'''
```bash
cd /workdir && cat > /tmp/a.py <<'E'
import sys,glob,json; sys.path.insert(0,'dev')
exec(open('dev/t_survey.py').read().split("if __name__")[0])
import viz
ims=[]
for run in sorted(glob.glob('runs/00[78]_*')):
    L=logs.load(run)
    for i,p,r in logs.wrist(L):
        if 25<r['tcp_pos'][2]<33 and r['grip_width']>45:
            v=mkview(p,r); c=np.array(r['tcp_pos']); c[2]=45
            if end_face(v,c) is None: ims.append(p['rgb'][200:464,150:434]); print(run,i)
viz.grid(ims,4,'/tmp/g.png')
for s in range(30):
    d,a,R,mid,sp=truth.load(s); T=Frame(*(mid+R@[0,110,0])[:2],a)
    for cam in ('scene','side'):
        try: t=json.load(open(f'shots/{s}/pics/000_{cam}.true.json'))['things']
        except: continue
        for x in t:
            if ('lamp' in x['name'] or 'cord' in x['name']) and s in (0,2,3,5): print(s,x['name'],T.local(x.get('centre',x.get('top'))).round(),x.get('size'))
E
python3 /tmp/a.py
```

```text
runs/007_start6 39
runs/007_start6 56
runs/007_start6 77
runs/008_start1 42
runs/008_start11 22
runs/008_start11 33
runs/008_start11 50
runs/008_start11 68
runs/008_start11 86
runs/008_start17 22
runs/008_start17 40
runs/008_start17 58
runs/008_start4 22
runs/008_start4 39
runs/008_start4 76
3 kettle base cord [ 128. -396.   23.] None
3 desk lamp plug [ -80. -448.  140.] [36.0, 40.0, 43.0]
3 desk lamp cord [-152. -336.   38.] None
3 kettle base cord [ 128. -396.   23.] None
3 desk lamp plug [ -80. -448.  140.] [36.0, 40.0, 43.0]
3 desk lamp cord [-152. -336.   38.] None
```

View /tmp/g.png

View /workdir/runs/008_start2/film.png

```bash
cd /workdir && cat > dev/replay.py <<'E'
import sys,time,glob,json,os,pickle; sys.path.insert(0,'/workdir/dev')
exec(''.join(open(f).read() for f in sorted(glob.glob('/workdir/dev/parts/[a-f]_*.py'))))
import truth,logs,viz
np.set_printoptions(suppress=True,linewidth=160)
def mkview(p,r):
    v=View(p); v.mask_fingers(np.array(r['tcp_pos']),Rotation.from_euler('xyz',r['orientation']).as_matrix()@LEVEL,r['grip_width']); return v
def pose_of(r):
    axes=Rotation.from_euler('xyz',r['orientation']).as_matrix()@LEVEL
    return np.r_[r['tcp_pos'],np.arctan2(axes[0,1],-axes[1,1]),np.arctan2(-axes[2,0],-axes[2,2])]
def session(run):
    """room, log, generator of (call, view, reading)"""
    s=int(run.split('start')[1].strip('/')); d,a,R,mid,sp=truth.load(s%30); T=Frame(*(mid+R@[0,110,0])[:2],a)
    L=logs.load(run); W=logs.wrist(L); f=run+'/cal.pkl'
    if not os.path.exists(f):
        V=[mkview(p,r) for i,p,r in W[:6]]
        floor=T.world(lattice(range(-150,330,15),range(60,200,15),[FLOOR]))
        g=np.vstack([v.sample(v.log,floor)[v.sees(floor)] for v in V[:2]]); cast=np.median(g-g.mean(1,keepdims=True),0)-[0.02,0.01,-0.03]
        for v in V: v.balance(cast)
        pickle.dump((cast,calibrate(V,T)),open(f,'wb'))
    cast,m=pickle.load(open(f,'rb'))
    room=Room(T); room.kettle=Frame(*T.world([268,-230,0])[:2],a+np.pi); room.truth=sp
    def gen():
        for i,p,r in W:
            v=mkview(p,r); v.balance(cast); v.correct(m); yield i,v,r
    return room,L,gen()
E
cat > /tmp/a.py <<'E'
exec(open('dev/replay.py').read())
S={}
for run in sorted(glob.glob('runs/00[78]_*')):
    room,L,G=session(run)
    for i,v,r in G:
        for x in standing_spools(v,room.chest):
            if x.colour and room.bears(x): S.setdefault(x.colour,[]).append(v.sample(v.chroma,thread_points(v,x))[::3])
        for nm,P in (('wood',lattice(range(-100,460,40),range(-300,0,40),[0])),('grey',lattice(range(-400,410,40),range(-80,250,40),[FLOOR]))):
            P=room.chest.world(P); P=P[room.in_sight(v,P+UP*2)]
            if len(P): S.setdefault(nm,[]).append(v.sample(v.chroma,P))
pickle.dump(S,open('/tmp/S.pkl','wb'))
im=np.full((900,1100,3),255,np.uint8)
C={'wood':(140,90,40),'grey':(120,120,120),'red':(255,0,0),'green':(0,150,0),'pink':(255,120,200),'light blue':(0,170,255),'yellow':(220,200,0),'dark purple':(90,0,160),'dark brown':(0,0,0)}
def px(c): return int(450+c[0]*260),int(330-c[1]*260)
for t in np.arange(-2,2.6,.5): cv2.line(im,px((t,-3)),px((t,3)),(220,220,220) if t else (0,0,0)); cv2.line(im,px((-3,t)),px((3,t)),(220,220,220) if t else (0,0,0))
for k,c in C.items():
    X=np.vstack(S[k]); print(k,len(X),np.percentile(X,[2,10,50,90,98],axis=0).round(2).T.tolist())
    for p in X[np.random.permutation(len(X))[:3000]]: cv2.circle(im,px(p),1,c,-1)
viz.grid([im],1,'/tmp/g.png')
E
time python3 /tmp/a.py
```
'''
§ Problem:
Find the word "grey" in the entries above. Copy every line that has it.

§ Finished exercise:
        for nm,P in (('wood',lattice(range(-100,460,40),range(-300,0,40),[0])),('grey',lattice(range(-400,410,40),range(-80,250,40),[FLOOR]))):
C={'wood':(140,90,40),'grey':(120,120,120),'red':(255,0,0),'green':(0,150,0),'pink':(255,120,200),'light blue':(0,170,255),'yellow':(220,200,0),'dark purple':(90,0,160),'dark brown':(0,0,0)}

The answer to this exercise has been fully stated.